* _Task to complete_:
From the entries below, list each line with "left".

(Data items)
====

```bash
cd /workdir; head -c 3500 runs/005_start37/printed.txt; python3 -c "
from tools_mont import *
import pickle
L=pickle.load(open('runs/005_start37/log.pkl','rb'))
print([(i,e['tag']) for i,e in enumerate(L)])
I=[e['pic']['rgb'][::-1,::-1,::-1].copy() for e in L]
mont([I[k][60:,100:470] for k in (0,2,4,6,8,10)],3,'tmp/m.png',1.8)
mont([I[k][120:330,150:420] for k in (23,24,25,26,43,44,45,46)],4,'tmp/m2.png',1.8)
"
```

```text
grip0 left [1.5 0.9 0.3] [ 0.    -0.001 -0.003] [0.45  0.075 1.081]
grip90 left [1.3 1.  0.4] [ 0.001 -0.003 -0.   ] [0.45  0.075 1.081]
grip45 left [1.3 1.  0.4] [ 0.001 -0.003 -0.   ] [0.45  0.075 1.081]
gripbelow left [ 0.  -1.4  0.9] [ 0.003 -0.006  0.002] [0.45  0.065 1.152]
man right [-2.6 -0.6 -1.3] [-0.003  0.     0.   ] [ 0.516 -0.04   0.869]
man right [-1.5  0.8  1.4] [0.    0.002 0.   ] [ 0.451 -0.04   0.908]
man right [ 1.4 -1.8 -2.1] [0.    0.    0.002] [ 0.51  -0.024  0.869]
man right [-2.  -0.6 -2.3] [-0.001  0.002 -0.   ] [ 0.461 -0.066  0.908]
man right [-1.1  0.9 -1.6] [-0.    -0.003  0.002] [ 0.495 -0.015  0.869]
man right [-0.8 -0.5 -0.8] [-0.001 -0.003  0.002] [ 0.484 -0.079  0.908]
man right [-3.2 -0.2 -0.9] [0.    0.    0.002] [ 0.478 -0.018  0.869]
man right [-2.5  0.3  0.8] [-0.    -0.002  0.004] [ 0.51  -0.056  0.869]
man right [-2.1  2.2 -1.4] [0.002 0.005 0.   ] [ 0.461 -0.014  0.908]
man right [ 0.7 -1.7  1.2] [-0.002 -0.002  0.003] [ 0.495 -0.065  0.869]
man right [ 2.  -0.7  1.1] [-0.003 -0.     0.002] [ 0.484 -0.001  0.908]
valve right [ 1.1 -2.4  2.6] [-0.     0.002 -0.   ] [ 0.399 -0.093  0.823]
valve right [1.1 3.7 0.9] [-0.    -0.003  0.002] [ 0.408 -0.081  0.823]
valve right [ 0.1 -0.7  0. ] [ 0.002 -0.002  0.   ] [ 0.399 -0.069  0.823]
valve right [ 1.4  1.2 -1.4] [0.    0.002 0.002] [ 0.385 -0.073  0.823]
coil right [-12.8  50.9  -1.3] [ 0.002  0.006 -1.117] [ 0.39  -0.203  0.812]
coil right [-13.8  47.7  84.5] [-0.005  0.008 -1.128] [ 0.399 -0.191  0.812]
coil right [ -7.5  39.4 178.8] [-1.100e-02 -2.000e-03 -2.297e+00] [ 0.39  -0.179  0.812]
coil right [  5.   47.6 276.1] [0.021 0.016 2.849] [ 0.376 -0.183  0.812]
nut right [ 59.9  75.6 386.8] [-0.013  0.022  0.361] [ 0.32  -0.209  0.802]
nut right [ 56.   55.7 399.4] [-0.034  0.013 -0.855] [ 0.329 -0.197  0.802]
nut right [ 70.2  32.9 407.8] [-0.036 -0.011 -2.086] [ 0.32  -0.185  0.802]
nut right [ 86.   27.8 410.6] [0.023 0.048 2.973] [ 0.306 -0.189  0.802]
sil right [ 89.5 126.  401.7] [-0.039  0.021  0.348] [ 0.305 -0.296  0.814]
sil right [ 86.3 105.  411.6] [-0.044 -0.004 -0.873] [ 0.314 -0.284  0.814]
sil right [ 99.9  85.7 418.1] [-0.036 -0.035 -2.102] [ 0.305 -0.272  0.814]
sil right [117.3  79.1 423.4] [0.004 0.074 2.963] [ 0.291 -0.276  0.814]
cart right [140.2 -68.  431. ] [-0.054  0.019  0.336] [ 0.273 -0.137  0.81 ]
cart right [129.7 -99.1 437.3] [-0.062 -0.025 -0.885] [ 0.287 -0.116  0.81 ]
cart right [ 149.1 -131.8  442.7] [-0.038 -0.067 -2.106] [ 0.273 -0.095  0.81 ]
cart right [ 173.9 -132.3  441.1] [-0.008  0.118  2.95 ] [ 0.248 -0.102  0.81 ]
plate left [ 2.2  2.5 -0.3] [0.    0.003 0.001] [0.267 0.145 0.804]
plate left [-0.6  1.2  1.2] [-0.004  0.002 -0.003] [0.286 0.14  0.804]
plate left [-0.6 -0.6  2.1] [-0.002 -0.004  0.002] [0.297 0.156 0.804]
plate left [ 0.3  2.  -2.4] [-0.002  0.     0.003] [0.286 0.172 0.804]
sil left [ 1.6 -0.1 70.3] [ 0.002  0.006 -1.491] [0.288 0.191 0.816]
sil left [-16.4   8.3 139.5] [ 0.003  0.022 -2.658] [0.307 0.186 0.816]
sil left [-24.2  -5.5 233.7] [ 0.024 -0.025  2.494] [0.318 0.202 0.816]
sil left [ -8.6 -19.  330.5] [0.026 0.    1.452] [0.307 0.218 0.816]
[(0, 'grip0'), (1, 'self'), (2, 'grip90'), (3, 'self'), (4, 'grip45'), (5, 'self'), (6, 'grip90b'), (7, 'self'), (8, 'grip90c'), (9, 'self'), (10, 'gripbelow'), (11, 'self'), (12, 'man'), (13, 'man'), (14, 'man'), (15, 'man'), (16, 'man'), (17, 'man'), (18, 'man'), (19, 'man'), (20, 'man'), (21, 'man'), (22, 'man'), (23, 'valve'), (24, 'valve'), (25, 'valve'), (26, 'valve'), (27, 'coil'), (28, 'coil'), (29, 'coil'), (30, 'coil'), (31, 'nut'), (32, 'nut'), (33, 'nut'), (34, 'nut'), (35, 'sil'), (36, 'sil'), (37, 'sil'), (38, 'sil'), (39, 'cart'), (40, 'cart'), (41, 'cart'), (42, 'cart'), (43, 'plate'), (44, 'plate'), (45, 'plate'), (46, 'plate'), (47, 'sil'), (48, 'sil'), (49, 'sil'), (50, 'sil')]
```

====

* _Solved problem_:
grip0 left [1.5 0.9 0.3] [ 0.    -0.001 -0.003] [0.45  0.075 1.081]
grip90 left [1.3 1.  0.4] [ 0.001 -0.003 -0.   ] [0.45  0.075 1.081]
grip45 left [1.3 1.  0.4] [ 0.001 -0.003 -0.   ] [0.45  0.075 1.081]
gripbelow left [ 0.  -1.4  0.9] [ 0.003 -0.006  0.002] [0.45  0.065 1.152]
plate left [ 2.2  2.5 -0.3] [0.    0.003 0.001] [0.267 0.145 0.804]
plate left [-0.6  1.2  1.2] [-0.004  0.002 -0.003] [0.286 0.14  0.804]
plate left [-0.6 -0.6  2.1] [-0.002 -0.004  0.002] [0.297 0.156 0.804]
plate left [ 0.3  2.  -2.4] [-0.002  0.     0.003] [0.286 0.172 0.804]
sil left [ 1.6 -0.1 70.3] [ 0.002  0.006 -1.491] [0.288 0.191 0.816]
sil left [-16.4   8.3 139.5] [ 0.003  0.022 -2.658] [0.307 0.186 0.816]
sil left [-24.2  -5.5 233.7] [ 0.024 -0.025  2.494] [0.318 0.202 0.816]
sil left [ -8.6 -19.  330.5] [0.026 0.    1.452] [0.307 0.218 0.816]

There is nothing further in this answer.